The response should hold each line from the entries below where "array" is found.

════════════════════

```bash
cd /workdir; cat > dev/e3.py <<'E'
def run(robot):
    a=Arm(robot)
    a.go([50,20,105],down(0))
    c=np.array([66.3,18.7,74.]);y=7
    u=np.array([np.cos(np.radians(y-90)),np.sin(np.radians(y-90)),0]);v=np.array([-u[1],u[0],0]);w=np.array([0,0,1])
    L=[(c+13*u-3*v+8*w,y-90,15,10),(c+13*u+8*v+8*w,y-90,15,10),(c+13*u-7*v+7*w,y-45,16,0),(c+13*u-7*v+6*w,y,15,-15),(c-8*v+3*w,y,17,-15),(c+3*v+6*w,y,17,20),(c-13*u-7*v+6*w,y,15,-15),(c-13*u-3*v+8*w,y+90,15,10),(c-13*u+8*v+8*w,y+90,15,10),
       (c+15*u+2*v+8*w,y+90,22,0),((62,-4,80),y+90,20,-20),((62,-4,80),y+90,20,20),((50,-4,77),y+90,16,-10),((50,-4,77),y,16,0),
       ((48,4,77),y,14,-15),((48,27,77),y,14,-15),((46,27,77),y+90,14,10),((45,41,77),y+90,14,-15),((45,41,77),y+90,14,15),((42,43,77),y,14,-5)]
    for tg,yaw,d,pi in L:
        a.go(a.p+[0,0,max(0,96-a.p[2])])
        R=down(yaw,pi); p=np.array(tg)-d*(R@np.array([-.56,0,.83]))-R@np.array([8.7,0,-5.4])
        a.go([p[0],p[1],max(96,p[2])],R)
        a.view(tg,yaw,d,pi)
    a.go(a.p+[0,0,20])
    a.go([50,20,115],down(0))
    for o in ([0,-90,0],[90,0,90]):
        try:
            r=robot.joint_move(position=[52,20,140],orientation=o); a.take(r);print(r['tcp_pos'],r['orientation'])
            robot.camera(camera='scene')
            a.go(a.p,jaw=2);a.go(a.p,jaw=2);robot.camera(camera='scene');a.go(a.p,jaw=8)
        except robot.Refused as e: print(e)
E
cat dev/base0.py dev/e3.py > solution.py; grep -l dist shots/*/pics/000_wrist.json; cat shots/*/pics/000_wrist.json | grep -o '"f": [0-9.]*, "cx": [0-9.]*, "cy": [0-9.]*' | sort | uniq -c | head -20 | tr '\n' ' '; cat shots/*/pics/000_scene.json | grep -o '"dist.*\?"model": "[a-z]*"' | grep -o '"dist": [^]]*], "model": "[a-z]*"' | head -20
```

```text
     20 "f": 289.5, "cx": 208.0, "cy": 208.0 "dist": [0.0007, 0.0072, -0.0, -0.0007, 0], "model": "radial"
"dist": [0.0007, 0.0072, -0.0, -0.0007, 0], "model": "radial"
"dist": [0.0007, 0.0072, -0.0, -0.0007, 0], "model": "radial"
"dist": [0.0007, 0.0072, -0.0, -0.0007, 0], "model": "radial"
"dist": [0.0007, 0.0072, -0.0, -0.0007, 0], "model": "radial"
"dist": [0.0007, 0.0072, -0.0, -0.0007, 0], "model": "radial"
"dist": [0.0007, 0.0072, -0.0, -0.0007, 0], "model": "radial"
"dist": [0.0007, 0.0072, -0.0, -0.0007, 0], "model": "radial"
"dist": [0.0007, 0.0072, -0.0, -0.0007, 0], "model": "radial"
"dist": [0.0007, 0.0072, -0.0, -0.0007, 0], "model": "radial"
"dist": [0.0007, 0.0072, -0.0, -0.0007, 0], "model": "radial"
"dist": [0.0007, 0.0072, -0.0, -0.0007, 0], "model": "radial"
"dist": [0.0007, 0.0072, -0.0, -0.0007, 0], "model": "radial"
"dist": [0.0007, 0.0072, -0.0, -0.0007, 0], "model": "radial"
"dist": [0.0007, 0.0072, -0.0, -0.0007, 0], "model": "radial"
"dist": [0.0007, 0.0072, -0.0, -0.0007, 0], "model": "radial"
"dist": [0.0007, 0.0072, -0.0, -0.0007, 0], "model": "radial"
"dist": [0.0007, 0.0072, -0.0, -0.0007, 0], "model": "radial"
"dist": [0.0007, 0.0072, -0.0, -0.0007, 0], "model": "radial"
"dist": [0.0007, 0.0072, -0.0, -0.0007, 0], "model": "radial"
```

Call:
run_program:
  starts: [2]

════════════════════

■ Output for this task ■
    c=np.array([66.3,18.7,74.]);y=7
    u=np.array([np.cos(np.radians(y-90)),np.sin(np.radians(y-90)),0]);v=np.array([-u[1],u[0],0]);w=np.array([0,0,1])
        R=down(yaw,pi); p=np.array(tg)-d*(R@np.array([-.56,0,.83]))-R@np.array([8.7,0,-5.4])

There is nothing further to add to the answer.